Caso aconteceu no Hospital Cemil, em Umuarama, no Paraná

  • Foto do(a) author(a) Maysa Polcri
  • Maysa Polcri

Publicado em 16 de abril de 2026 às 19:51

Caso foi registrado no Paraná
Caso foi registrado no Paraná Crédito: Reprodução

Um médico residente disparou uma arma dentro do setor de ortopedia do Hospital Cemil, na cidade de Umuarama, no Paraná. Ele roubou um carro durante a fuga, mas foi alcançado e preso em flagrante. Ele foi identificado como Gabriel Damasceno Camargo, de 27 anos. O caso foi registrado na tarde de quarta-feira (15).

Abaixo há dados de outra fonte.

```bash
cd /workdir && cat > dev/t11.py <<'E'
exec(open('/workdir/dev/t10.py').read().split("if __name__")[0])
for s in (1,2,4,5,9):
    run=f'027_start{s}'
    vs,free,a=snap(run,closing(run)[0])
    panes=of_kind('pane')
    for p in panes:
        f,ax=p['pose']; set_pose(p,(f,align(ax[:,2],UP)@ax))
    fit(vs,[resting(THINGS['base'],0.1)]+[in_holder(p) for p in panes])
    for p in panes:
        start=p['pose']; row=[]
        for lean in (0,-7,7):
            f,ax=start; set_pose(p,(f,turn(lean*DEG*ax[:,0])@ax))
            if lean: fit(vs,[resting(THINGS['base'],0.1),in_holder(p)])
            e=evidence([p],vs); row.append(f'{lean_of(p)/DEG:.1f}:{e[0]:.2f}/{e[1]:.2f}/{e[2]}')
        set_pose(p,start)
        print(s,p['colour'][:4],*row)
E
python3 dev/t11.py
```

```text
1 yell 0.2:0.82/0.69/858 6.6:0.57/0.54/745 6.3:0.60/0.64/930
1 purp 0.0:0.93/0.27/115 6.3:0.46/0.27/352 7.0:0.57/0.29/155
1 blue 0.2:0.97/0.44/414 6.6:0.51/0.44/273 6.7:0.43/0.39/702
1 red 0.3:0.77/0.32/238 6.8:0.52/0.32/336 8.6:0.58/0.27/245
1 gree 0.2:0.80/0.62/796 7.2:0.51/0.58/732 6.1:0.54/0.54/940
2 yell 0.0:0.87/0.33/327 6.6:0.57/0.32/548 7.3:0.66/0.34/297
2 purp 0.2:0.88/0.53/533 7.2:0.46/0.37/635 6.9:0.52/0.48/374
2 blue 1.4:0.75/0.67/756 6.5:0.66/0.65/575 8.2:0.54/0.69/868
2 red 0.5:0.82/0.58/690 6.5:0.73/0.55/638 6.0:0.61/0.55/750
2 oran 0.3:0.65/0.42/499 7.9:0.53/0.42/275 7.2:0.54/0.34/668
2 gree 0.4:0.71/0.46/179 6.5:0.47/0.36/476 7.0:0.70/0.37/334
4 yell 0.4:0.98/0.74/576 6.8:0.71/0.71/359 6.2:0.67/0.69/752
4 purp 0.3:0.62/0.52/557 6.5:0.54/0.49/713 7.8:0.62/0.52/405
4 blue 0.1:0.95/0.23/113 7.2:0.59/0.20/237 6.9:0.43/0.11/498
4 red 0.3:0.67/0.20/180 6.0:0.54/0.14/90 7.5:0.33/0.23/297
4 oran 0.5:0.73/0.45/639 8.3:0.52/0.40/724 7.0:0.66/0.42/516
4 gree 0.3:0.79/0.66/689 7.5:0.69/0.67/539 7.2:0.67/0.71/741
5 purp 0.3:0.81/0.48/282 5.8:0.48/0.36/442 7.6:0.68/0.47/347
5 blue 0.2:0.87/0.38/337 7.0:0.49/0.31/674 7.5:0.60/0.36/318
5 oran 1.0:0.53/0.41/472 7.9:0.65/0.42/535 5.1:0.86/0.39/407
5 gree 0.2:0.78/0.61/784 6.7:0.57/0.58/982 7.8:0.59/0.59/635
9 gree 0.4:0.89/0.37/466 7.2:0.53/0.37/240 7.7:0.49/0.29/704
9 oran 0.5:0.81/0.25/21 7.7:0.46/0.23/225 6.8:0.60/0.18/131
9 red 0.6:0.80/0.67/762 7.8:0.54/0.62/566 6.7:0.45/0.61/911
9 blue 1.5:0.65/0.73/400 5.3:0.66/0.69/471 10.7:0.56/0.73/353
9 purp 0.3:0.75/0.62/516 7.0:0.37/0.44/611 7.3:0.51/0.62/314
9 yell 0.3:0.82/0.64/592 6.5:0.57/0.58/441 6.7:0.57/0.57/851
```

As investigações apontam que o residente atirou contra um ortopedista durante uma consulta, segundo informações do g1. O tenente-coronel Carlos Peres contou que a situação ocorreu durante o terceiro atendimento que o residente fazia junto com o médico. O tiro atingiu de raspão a cabeça de uma paciente, segundo a Polícia Militar (PM-PR). Ela não corre risco de morte. 

"Nem o médico, nem a paciente que estava sendo atendida, perceberam ele sacando essa arma. O médico disse que só percebeu um estampido forte e viu que a paciente estava ao solo", informou a polícia. Ainda segundo o g1, Gabriel Damasceno teria dito que possui transtorno bipolar e que faz uso de medicamentos para depressão.

O residente fugiu a pé depois do disparo, rendeu um motorista, fez outro disparo contra o chão e roubou o carro. Ele foi encontrado pouco tempo depois e preso em flagrante. A polícia apreendeu um revólver calibre 32 com seis munições, além de outras 17 intactas. A Polícia Militar informou que ele não tem porte de arma e o revólver não tem registro.

Ao g1, o advogado Robson Meira, que atua na defesa do residente, disse que ainda não teve acesso integral ao processo. "Somente com a análise técnica, minuciosa e responsável de todos os elementos de provas já produzidos será possível um pronunciamento adequado", disse. 

"A defesa reafirma seu compromisso com o devido processo legal, o contraditório e a ampla defesa, princípios fundamentais do Estado Democrático de Direito, destacando que qualquer conclusão antecipada se apresenta prematura, especialmente antes do esclarecimento completo dos fatos", acrescentou.